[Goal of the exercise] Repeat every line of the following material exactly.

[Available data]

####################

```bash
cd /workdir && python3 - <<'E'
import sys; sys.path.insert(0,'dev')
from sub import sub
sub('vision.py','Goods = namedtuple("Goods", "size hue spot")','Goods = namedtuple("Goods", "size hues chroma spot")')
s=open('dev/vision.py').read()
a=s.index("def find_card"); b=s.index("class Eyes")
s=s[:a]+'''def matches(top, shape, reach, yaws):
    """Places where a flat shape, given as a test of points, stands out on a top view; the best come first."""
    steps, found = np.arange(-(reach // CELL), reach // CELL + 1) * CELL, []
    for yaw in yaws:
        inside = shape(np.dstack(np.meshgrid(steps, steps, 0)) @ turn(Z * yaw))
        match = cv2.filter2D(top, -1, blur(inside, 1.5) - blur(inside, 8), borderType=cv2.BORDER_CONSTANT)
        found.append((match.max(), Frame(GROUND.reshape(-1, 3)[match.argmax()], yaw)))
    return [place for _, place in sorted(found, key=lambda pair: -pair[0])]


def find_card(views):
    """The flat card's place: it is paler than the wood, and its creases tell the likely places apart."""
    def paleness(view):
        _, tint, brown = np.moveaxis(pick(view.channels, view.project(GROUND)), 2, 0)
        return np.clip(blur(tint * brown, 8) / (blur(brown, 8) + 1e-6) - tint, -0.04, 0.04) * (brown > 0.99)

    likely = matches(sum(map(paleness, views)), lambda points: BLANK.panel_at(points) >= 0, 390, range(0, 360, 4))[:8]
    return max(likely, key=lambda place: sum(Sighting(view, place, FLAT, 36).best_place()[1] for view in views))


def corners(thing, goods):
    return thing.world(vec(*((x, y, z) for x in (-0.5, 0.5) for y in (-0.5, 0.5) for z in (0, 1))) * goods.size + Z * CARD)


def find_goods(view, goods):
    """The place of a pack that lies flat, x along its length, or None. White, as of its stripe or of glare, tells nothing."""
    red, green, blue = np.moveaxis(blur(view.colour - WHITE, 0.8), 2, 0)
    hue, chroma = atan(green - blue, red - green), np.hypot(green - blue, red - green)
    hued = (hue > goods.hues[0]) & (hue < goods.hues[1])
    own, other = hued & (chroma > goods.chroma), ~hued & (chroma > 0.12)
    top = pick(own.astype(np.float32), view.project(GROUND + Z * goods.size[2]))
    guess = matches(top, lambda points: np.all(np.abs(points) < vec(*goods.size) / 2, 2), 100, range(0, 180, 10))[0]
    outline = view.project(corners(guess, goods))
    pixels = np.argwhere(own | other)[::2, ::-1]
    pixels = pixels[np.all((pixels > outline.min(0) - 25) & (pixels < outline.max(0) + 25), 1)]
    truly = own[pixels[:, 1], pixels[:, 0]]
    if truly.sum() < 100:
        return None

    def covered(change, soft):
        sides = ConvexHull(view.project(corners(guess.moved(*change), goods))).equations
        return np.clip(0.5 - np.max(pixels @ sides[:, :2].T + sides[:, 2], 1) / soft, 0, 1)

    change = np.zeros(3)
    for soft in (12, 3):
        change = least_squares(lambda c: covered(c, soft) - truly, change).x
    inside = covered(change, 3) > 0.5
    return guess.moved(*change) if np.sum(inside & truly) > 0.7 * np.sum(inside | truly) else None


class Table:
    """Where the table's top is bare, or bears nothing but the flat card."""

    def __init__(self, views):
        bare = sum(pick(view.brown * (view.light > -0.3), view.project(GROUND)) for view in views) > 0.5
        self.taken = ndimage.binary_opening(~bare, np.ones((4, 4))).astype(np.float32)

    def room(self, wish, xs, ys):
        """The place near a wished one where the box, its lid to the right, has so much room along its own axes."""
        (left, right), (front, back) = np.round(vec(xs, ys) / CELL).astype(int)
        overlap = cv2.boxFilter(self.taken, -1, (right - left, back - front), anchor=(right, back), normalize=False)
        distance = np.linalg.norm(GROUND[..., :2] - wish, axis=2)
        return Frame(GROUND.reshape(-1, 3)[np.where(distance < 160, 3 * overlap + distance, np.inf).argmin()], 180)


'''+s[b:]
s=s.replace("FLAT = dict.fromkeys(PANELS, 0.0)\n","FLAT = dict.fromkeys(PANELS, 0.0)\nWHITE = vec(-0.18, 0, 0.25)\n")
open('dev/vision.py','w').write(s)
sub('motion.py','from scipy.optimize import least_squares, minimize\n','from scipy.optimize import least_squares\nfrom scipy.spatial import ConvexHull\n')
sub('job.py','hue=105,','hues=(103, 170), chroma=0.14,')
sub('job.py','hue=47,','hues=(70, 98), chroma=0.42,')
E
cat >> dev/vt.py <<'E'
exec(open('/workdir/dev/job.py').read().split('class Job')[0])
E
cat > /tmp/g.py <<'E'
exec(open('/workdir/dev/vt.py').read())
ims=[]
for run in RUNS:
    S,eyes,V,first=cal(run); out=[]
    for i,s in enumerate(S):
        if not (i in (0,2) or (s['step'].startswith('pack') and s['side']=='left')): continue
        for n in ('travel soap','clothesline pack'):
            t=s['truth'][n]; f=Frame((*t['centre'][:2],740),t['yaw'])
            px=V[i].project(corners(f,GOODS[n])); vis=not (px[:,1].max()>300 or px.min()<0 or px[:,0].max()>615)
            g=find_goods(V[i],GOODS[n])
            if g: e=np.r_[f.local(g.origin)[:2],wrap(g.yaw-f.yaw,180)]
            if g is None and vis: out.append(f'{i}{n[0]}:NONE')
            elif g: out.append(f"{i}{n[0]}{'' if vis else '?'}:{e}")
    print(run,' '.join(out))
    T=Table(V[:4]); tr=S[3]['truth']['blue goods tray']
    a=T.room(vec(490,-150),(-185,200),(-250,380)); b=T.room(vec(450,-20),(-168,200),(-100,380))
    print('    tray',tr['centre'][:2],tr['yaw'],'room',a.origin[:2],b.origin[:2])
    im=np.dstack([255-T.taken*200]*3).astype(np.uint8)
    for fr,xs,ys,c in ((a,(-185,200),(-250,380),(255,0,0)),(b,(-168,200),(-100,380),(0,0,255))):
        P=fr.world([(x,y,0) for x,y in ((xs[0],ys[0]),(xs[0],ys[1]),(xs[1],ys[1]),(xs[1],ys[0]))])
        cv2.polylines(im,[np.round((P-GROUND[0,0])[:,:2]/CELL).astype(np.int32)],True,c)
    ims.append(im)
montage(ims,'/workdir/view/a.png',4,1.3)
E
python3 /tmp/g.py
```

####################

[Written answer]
```bash
cd /workdir && python3 - <<'E'
import sys; sys.path.insert(0,'dev')
from sub import sub
sub('vision.py','Goods = namedtuple("Goods", "size hue spot")','Goods = namedtuple("Goods", "size hues chroma spot")')
s=open('dev/vision.py').read()
a=s.index("def find_card"); b=s.index("class Eyes")
s=s[:a]+'''def matches(top, shape, reach, yaws):
    """Places where a flat shape, given as a test of points, stands out on a top view; the best come first."""
    steps, found = np.arange(-(reach // CELL), reach // CELL + 1) * CELL, []
    for yaw in yaws:
        inside = shape(np.dstack(np.meshgrid(steps, steps, 0)) @ turn(Z * yaw))
        match = cv2.filter2D(top, -1, blur(inside, 1.5) - blur(inside, 8), borderType=cv2.BORDER_CONSTANT)
        found.append((match.max(), Frame(GROUND.reshape(-1, 3)[match.argmax()], yaw)))
    return [place for _, place in sorted(found, key=lambda pair: -pair[0])]


def find_card(views):
    """The flat card's place: it is paler than the wood, and its creases tell the likely places apart."""
    def paleness(view):
        _, tint, brown = np.moveaxis(pick(view.channels, view.project(GROUND)), 2, 0)
        return np.clip(blur(tint * brown, 8) / (blur(brown, 8) + 1e-6) - tint, -0.04, 0.04) * (brown > 0.99)

    likely = matches(sum(map(paleness, views)), lambda points: BLANK.panel_at(points) >= 0, 390, range(0, 360, 4))[:8]
    return max(likely, key=lambda place: sum(Sighting(view, place, FLAT, 36).best_place()[1] for view in views))


def corners(thing, goods):
    return thing.world(vec(*((x, y, z) for x in (-0.5, 0.5) for y in (-0.5, 0.5) for z in (0, 1))) * goods.size + Z * CARD)


def find_goods(view, goods):
    """The place of a pack that lies flat, x along its length, or None. White, as of its stripe or of glare, tells nothing."""
    red, green, blue = np.moveaxis(blur(view.colour - WHITE, 0.8), 2, 0)
    hue, chroma = atan(green - blue, red - green), np.hypot(green - blue, red - green)
    hued = (hue > goods.hues[0]) & (hue < goods.hues[1])
    own, other = hued & (chroma > goods.chroma), ~hued & (chroma > 0.12)
    top = pick(own.astype(np.float32), view.project(GROUND + Z * goods.size[2]))
    guess = matches(top, lambda points: np.all(np.abs(points) < vec(*goods.size) / 2, 2), 100, range(0, 180, 10))[0]
    outline = view.project(corners(guess, goods))
    pixels = np.argwhere(own | other)[::2, ::-1]
    pixels = pixels[np.all((pixels > outline.min(0) - 25) & (pixels < outline.max(0) + 25), 1)]
    truly = own[pixels[:, 1], pixels[:, 0]]
    if truly.sum() < 100:
        return None

    def covered(change, soft):
        sides = ConvexHull(view.project(corners(guess.moved(*change), goods))).equations
        return np.clip(0.5 - np.max(pixels @ sides[:, :2].T + sides[:, 2], 1) / soft, 0, 1)

    change = np.zeros(3)
    for soft in (12, 3):
        change = least_squares(lambda c: covered(c, soft) - truly, change).x
    inside = covered(change, 3) > 0.5
    return guess.moved(*change) if np.sum(inside & truly) > 0.7 * np.sum(inside | truly) else None


class Table:
    """Where the table's top is bare, or bears nothing but the flat card."""

    def __init__(self, views):
        bare = sum(pick(view.brown * (view.light > -0.3), view.project(GROUND)) for view in views) > 0.5
        self.taken = ndimage.binary_opening(~bare, np.ones((4, 4))).astype(np.float32)

    def room(self, wish, xs, ys):
        """The place near a wished one where the box, its lid to the right, has so much room along its own axes."""
        (left, right), (front, back) = np.round(vec(xs, ys) / CELL).astype(int)
        overlap = cv2.boxFilter(self.taken, -1, (right - left, back - front), anchor=(right, back), normalize=False)
        distance = np.linalg.norm(GROUND[..., :2] - wish, axis=2)
        return Frame(GROUND.reshape(-1, 3)[np.where(distance < 160, 3 * overlap + distance, np.inf).argmin()], 180)


'''+s[b:]
s=s.replace("FLAT = dict.fromkeys(PANELS, 0.0)\n","FLAT = dict.fromkeys(PANELS, 0.0)\nWHITE = vec(-0.18, 0, 0.25)\n")
open('dev/vision.py','w').write(s)
sub('motion.py','from scipy.optimize import least_squares, minimize\n','from scipy.optimize import least_squares\nfrom scipy.spatial import ConvexHull\n')
sub('job.py','hue=105,','hues=(103, 170), chroma=0.14,')
sub('job.py','hue=47,','hues=(70, 98), chroma=0.42,')
E
cat >> dev/vt.py <<'E'
exec(open('/workdir/dev/job.py').read().split('class Job')[0])
E
cat > /tmp/g.py <<'E'
exec(open('/workdir/dev/vt.py').read())
ims=[]
for run in RUNS:
    S,eyes,V,first=cal(run); out=[]
    for i,s in enumerate(S):
        if not (i in (0,2) or (s['step'].startswith('pack') and s['side']=='left')): continue
        for n in ('travel soap','clothesline pack'):
            t=s['truth'][n]; f=Frame((*t['centre'][:2],740),t['yaw'])
            px=V[i].project(corners(f,GOODS[n])); vis=not (px[:,1].max()>300 or px.min()<0 or px[:,0].max()>615)
            g=find_goods(V[i],GOODS[n])
            if g: e=np.r_[f.local(g.origin)[:2],wrap(g.yaw-f.yaw,180)]
            if g is None and vis: out.append(f'{i}{n[0]}:NONE')
            elif g: out.append(f"{i}{n[0]}{'' if vis else '?'}:{e}")
    print(run,' '.join(out))
    T=Table(V[:4]); tr=S[3]['truth']['blue goods tray']
    a=T.room(vec(490,-150),(-185,200),(-250,380)); b=T.room(vec(450,-20),(-168,200),(-100,380))
    print('    tray',tr['centre'][:2],tr['yaw'],'room',a.origin[:2],b.origin[:2])
    im=np.dstack([255-T.taken*200]*3).astype(np.uint8)
    for fr,xs,ys,c in ((a,(-185,200),(-250,380),(255,0,0)),(b,(-168,200),(-100,380),(0,0,255))):
        P=fr.world([(x,y,0) for x,y in ((xs[0],ys[0]),(xs[0],ys[1]),(xs[1],ys[1]),(xs[1],ys[0]))])
        cv2.polylines(im,[np.round((P-GROUND[0,0])[:,:2]/CELL).astype(np.int32)],True,c)
    ims.append(im)
montage(ims,'/workdir/view/a.png',4,1.3)
E
python3 /tmp/g.py
```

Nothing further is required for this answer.